Она загадочно улыбнулась дочери.

— Кто там, мама? — Флёретта вскочила с кровати. — Кто? Это Рубен? О, если это Рубен, если он жив...

— Конечно, он жив, Флёретта. Твой дедушка — человек, который быстро выходит из себя и любит распускать кулаки. Но даже он никого не убивает! По крайней мере не сразу... Но если бы он увидел, кто сейчас находится у нас в сарае, я ничего не смогла бы гарантировать. — Гвинейра помогла Флёр быстро надеть платье для верховой езды.

— Смотри, чтобы дед не пришел, хорошо? И Пол... — Казалось, Флёретта боялась своего брата так же сильно, как и Джеральда. — Пол — настоящий подонок! Ты ведь не веришь, что мы...

— Я считаю, что Рубен слишком умен для того, чтобы рисковать всем и позволить тебе забеременеть, — рассудительно произнесла Гвинейра. — И ты, Флёретта, такая же умная. Рубен хочет поехать в Данидин, чтобы учиться в университете, так что тебе в любом случае придется подождать пару лет, прежде чем можно будет думать о браке. Шансы на успех у молодого адвоката, работающего в фирме Джорджа Гринвуда, намного выше, чем у мальчишки, чей отец-фермер перебивается с хлеба на воду. Помни об этом, когда встретишься с Рубеном. Хотя... после того, что мне рассказал МакАран, твой любимый сегодня не в состоянии заниматься плотскими утехами...

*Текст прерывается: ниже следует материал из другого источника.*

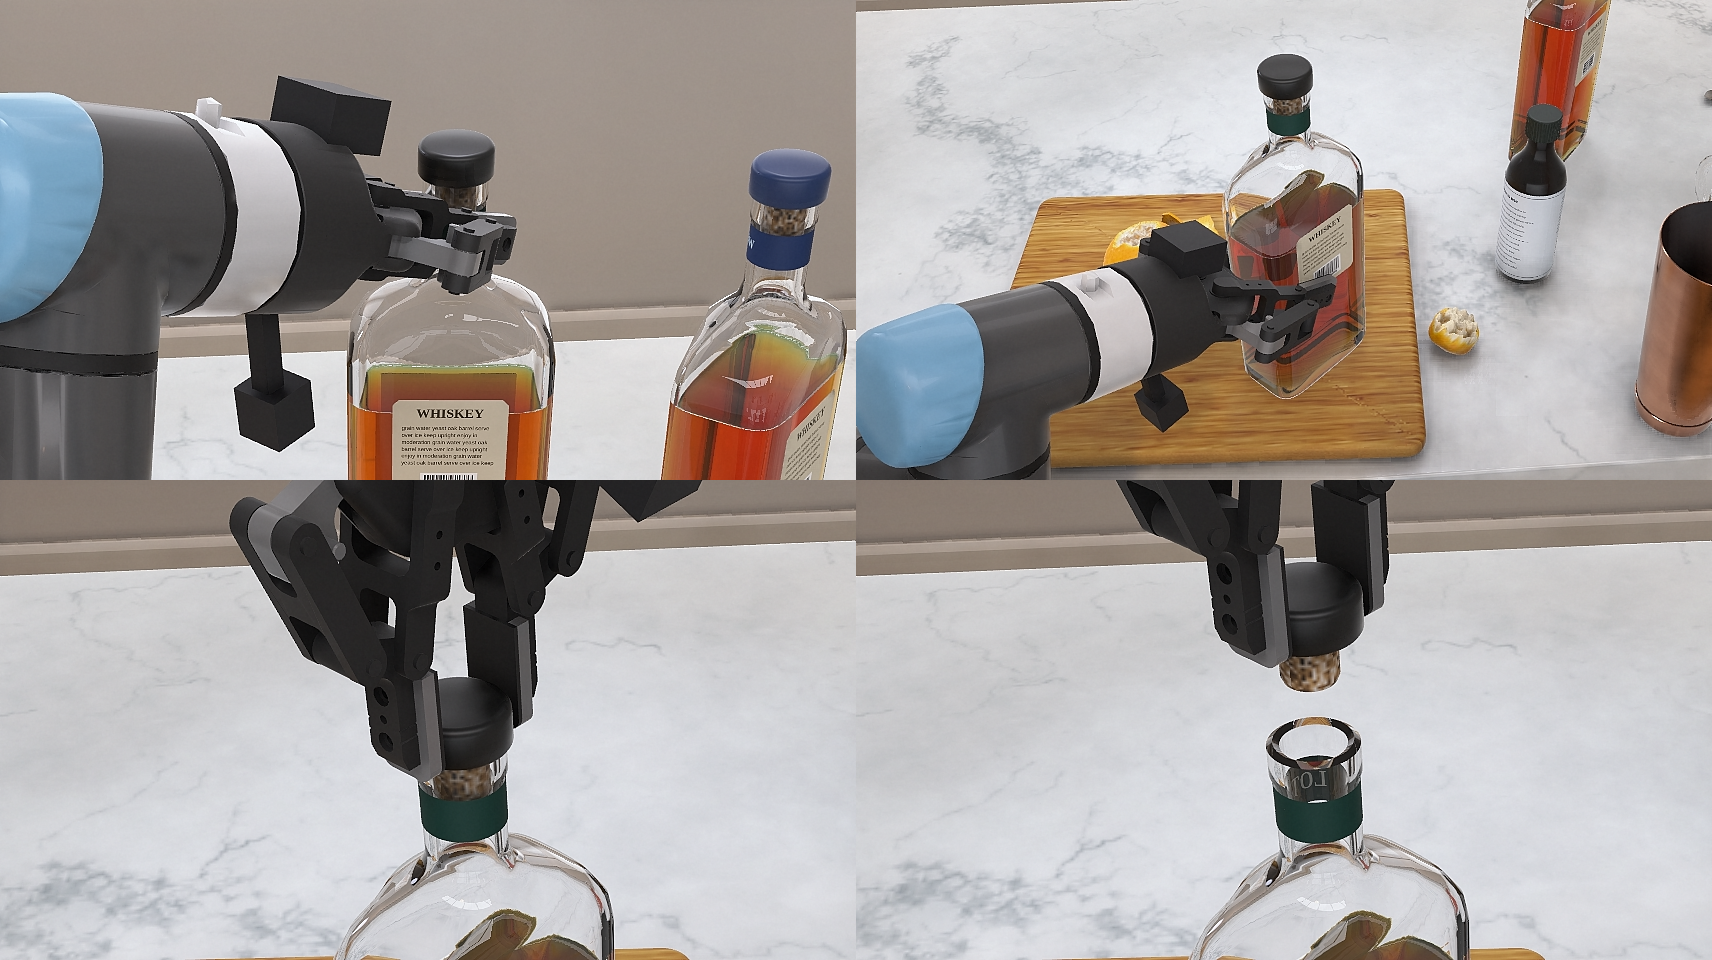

Последние слова Гвинейры снова заставили Флёр думать о худшем. Вместо того чтобы найти пальто — на улице шел сильный дождь, — она быстро накинула на плечи платок и поспешила вниз. Ее волосы были в беспорядке; чтобы расчесать сбившиеся кудри, ей, возможно, понадобилось бы несколько часов. Обычно она расчесывала их и заплетала в косу перед сном, но вчера у нее на это просто не хватило сил. Теперь же непослушные локоны сбились вокруг ее маленького личика и напоминали рыжую копну. Правда, Рубен О’Киф по-прежнему считал ее самой прекрасной из всех девушек, которых ему когда-либо доводилось видеть. Флёретту же, напротив, сильно расстроил внешний вид ее друга. Юноша скорее лежал, чем сидел на охапке сена. Как и прежде, каждое движение вызывало у него боль. Его лицо опухло, один глаз полностью закрылся, а раны все еще слегка кровоточили.